Tanzania is a very poor developing country, with many challenges to overcome in its education system, especially in the rural areas, which is where 80% of the population lives.

After a year of training student teachers, mentoring and training tutors, and becoming increasingly involved in the education sector at national, strategic level, David and Jan have concluded that there is a fundamental problem in the sector, in that neither the curriculum, nor the examinations, nor classroom practice, requires students to think for themselves.

Jan writes ~

“We arrived last year insisting that we did not have any answers; indeed we did not even know what the questions were!  After 15 months, we have discovered many questions, and even one or two answers, but each answer opens up a whole host of new questions.  We are very fortunate to have wonderful Tanzanian colleagues and friends, and in particular our own mentor, who helps us to make sense of what we observe.

The big questions are :

  • ‘Why has the paradigm not shifted?’
  • ‘Why are Tanzanian classrooms still not student-centred, even after several years?’
  • ‘Why are the students not thinking for themselves?’

Little by little, by using our own thinking skills (it’s great that there are two of us – ideas get bounced around in every room in the house, and at all times of the day), we have concluded that not only is creative thinking not taught, it is seldom experienced here.  The teachers, and even the teacher trainers, have been educated entirely by ‘chalk and talk’ methods, copying notes from the board, cramming them in for the exams, and promptly forgetting them afterwards.  Constructing knowledge, to borrow a Piagetian term, we have discovered, is outside the experience of almost everyone, including some who know the theory.

As this realisation dawned, the next step seemed obvious;  if we can teach Tanzanian students to think, it will be like releasing them from an educational prison.”

Jan contacted Nigel Blagg, suggesting that Somerset Thinking Skills Course might be helpful, and asking if a set could be provided at a substantial discount or even free of charge.  Nigel generously dispatched a complete set of STSC, Thinking Skills at Work, TELL and CATE, express to Dar es Salaam.

The parcel arrived just in time for a conference, organised by Oxfam UK, about learner-centred classrooms, at which David and Jan were delivering papers.  The delegates, including teachers, teacher trainers, senior education officials, were very interested in the materials, and many asked how they could get hold of copies.  The press was well represented, and the modules appeared in the newspaper, being held up and talked about by Jan, and described in the caption as ‘very effective’.

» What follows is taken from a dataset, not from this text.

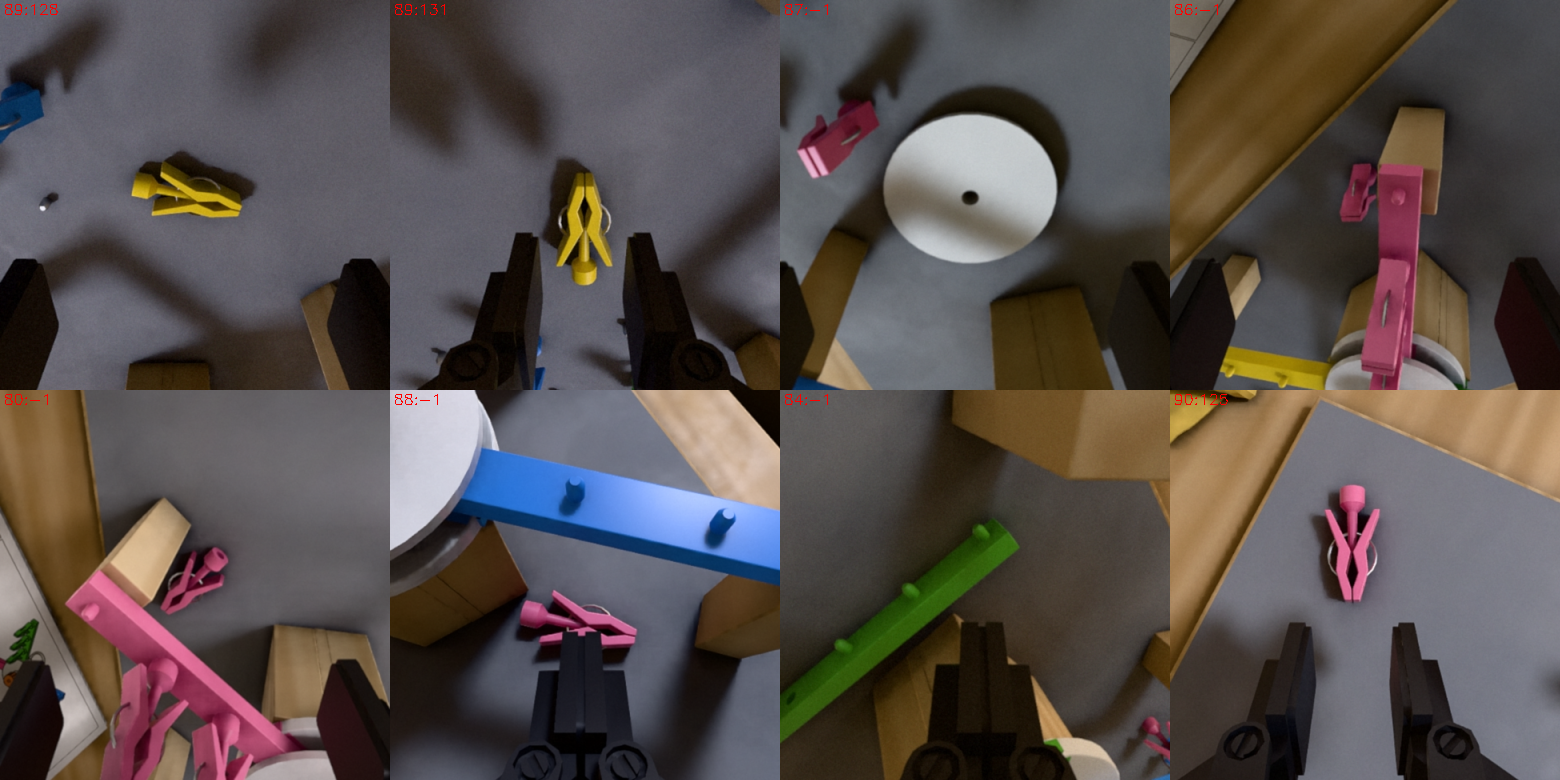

David and Jan carried the books back to Morogoro, where the college Principal, Mr Ngonyani, was equally impressed;  he had also identified a lack of thinking skills as a fundamental barrier to educational progress.  Morogoro is a lead college, and as such should be taking a lead in educational innovation, so he readily agreed to the proposal.

A Thinking Skills pilot study started in January;  STSC classes having been offered to a limited number of students (it is not possible to teach all of them), after the end of the working day.  Tutors have been offered their own course, and it is hoped that some of them will go on the teach the course in future.

The students were assessed before the programme began, and will be assessed again at the end of three months;  this will be written up and presented to the Ministry of Education for discussion.  It will also be published on the NBA website.

David and Jan will send us some interim reports with news of how the programme is going and other related issues.

 

 

above: Oxfam Conference facilitator Enea Mhando, of UNESCO introduces Jan and theSTSC materials

above: Teachers and education officers examine the STSC modules at the Oxfam conference

above: Jan shows a STSC module to the press at the Oxfam Conference

above: Morogoro Teachers' College: The Principal, Mr Ngonyani (left) shows visitors round on graduation day

above: David watches as student teachers attempt a thinking skills exercise for the first time (inferential comprehension)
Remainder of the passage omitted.